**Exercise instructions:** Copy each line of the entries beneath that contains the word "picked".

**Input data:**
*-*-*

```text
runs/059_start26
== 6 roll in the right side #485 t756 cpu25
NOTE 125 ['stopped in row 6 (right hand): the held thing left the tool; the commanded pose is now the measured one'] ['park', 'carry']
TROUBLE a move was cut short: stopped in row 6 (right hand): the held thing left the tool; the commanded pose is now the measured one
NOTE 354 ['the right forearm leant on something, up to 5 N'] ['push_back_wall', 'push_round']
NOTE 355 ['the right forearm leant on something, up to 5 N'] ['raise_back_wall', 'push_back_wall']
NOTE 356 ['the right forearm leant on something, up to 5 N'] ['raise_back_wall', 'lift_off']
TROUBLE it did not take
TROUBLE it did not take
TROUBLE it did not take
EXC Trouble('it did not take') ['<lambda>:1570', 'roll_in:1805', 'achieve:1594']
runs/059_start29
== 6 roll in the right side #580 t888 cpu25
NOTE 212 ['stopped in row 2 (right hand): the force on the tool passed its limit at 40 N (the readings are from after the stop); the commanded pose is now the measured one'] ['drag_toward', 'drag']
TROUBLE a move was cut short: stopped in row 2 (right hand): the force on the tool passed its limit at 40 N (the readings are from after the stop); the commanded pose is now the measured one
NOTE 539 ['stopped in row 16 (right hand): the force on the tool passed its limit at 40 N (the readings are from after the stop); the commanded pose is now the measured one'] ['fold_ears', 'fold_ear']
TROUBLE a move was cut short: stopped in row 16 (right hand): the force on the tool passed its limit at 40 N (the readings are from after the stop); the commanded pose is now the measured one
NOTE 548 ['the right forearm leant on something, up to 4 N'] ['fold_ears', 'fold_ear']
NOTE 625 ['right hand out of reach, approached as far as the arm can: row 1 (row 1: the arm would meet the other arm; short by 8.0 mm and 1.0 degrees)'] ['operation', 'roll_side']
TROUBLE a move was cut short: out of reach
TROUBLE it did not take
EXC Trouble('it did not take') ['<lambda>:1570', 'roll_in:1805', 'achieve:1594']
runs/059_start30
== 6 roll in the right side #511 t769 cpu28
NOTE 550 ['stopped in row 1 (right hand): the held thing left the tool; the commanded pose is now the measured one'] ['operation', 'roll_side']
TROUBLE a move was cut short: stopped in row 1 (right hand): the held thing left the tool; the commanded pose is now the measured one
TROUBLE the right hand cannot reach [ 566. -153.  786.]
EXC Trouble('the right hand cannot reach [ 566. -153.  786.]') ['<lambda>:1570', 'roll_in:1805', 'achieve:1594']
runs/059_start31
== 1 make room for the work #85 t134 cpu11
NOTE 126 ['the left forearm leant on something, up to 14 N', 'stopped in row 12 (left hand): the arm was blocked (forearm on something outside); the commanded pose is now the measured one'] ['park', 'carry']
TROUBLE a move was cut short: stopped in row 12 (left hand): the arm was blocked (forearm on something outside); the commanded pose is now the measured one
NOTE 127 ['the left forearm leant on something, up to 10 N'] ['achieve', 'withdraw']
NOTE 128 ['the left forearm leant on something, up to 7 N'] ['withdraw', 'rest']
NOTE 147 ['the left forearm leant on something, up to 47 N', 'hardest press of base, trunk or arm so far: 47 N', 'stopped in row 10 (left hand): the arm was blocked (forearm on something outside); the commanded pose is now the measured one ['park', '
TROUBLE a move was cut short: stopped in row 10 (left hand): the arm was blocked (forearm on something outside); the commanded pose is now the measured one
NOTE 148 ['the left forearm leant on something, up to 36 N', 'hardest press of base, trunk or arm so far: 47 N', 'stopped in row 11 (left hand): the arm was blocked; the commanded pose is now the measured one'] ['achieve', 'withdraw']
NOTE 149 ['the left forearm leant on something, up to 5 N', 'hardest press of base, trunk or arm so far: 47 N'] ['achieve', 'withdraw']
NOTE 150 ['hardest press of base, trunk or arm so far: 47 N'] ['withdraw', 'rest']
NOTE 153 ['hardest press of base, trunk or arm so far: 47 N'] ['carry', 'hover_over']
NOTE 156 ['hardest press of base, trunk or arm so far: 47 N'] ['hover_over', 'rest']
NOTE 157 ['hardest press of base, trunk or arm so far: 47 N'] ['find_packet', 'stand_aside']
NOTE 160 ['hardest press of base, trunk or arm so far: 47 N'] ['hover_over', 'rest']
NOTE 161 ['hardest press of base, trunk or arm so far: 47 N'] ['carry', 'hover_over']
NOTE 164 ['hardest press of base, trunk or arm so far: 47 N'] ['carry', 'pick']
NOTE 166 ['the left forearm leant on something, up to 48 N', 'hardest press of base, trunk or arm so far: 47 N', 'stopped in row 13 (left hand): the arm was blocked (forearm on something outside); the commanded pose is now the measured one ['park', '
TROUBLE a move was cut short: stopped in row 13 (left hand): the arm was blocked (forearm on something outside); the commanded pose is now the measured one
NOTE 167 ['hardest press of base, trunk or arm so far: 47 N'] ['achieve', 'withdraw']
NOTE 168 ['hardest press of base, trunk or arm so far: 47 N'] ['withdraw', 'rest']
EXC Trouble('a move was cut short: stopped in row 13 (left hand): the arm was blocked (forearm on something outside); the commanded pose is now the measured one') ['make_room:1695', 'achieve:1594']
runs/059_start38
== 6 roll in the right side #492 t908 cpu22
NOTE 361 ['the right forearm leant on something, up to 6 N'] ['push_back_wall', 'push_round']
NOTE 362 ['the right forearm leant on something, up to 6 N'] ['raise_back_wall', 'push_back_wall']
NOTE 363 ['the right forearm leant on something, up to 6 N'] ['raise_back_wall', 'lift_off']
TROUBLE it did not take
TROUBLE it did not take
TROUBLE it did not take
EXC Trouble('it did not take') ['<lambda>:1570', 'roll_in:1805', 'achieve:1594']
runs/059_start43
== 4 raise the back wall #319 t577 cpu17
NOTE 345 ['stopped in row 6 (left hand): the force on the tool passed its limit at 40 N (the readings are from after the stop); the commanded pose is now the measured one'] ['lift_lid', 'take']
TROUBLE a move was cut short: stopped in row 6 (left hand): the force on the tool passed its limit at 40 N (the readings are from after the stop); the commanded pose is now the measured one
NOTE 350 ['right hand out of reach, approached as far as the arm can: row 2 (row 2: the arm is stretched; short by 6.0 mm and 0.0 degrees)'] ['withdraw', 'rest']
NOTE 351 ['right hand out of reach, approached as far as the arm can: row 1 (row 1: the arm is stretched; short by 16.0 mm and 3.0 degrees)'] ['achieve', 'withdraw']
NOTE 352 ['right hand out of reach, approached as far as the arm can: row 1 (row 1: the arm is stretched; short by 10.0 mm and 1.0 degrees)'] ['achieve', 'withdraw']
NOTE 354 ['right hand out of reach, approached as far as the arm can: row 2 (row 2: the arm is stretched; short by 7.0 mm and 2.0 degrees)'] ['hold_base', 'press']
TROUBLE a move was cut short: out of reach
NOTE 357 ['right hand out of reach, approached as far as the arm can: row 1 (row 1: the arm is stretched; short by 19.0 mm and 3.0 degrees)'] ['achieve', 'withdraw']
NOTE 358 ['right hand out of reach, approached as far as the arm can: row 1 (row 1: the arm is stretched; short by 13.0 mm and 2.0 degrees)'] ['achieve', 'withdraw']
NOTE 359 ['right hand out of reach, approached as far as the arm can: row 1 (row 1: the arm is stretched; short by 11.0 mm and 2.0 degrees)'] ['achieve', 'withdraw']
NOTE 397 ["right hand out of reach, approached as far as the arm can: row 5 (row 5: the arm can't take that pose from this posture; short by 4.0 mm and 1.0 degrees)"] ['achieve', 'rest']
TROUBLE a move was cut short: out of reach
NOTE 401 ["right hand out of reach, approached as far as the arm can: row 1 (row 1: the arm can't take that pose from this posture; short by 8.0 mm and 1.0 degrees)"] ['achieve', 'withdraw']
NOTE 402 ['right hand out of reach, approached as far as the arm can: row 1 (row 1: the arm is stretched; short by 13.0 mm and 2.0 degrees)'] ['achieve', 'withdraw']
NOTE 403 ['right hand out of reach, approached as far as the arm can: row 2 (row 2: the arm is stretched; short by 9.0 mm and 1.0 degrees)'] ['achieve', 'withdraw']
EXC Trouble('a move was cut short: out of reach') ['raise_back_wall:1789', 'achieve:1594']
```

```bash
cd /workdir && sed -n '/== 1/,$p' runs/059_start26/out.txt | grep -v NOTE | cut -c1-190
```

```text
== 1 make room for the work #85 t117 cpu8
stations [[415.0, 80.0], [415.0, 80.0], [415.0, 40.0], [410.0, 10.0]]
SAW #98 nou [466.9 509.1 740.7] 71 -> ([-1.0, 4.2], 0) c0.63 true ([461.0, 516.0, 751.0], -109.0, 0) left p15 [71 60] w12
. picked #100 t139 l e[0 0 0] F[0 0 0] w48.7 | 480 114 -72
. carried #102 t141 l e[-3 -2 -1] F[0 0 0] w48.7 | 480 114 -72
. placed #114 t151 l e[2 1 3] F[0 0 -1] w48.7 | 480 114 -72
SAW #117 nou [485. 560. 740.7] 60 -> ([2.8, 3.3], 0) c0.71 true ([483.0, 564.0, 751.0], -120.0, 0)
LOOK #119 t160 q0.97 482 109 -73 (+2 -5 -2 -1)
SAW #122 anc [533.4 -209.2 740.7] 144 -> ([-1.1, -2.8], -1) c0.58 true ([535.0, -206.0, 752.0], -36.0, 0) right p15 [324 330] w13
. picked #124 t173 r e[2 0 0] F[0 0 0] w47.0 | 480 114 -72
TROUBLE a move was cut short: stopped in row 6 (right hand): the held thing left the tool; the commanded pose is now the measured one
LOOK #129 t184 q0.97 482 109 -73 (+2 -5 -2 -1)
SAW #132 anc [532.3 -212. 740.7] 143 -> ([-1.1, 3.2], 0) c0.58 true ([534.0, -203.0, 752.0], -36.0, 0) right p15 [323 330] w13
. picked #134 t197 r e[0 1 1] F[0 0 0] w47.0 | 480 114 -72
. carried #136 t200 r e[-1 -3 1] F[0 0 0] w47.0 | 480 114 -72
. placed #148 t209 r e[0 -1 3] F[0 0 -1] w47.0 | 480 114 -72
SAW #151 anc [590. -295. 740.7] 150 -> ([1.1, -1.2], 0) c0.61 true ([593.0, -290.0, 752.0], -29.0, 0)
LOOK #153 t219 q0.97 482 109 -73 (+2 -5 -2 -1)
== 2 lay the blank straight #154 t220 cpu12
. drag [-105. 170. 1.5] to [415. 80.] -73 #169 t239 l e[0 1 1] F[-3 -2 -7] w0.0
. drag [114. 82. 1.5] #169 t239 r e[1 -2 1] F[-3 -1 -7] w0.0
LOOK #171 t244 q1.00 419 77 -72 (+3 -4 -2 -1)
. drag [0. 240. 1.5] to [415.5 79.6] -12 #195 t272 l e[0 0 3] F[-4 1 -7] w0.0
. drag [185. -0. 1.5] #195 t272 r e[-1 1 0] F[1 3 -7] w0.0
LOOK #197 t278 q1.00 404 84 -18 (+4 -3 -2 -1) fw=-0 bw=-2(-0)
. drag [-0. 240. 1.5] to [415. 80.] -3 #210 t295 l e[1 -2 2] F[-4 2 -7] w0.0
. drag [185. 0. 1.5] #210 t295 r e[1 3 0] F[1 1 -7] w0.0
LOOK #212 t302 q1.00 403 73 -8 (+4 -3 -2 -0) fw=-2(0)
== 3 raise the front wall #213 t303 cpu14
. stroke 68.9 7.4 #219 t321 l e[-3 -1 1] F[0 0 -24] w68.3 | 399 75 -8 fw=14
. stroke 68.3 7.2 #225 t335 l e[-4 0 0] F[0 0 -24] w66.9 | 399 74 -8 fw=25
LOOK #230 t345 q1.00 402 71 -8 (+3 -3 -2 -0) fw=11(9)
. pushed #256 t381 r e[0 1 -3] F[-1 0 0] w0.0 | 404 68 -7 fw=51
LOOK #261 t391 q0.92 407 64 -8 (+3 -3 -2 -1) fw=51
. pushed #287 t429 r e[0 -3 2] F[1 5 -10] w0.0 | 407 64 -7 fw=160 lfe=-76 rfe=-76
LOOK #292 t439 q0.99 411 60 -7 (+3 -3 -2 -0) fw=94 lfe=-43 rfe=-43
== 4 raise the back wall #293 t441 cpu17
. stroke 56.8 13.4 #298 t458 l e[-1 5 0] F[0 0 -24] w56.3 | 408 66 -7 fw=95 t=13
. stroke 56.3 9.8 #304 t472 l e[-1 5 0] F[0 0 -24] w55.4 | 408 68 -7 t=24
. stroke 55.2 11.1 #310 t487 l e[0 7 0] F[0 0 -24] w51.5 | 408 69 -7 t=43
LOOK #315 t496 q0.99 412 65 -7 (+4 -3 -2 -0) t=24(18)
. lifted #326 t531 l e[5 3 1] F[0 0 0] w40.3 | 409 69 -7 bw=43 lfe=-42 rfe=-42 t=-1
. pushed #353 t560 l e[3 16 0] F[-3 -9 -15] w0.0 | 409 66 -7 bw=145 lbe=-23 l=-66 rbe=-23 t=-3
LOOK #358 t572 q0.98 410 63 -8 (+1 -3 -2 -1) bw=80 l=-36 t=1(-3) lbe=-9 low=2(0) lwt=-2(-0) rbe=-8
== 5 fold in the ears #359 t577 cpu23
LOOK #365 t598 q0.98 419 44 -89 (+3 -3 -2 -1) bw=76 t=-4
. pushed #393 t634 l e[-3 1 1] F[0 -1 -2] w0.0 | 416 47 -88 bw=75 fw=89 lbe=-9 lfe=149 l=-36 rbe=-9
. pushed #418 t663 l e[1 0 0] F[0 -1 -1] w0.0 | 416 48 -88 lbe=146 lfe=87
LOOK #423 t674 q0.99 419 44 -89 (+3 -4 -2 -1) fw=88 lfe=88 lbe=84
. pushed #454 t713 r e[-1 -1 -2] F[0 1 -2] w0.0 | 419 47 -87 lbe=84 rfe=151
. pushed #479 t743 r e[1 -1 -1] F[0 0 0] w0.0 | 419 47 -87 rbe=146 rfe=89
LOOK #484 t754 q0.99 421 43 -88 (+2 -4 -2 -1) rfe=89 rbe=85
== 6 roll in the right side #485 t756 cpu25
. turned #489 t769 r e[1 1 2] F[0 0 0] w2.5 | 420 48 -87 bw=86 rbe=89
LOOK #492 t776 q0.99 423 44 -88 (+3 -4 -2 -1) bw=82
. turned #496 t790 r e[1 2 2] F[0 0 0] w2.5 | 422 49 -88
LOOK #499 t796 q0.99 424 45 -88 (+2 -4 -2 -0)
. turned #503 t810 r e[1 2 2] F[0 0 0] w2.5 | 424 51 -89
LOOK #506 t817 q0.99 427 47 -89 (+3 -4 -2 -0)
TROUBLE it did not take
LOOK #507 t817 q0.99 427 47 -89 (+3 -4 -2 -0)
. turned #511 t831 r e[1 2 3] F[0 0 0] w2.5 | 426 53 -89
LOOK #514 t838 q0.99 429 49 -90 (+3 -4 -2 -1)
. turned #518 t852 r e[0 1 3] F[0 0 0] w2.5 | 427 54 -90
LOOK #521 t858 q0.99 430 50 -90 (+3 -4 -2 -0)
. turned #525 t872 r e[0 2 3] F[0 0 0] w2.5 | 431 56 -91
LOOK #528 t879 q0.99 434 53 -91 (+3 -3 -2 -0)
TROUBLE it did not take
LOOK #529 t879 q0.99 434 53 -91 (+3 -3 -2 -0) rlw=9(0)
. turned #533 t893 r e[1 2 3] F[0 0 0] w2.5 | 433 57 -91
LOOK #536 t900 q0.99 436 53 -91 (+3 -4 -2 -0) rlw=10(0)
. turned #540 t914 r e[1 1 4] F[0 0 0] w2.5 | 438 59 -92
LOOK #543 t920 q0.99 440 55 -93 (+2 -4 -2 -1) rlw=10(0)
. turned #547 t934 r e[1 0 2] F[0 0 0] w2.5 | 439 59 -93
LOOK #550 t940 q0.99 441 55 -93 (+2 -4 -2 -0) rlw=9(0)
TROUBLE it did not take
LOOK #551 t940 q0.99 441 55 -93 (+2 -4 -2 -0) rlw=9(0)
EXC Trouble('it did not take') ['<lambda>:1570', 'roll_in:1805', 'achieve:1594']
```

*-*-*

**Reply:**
. picked #100 t139 l e[0 0 0] F[0 0 0] w48.7 | 480 114 -72
. picked #124 t173 r e[2 0 0] F[0 0 0] w47.0 | 480 114 -72
. picked #134 t197 r e[0 1 1] F[0 0 0] w47.0 | 480 114 -72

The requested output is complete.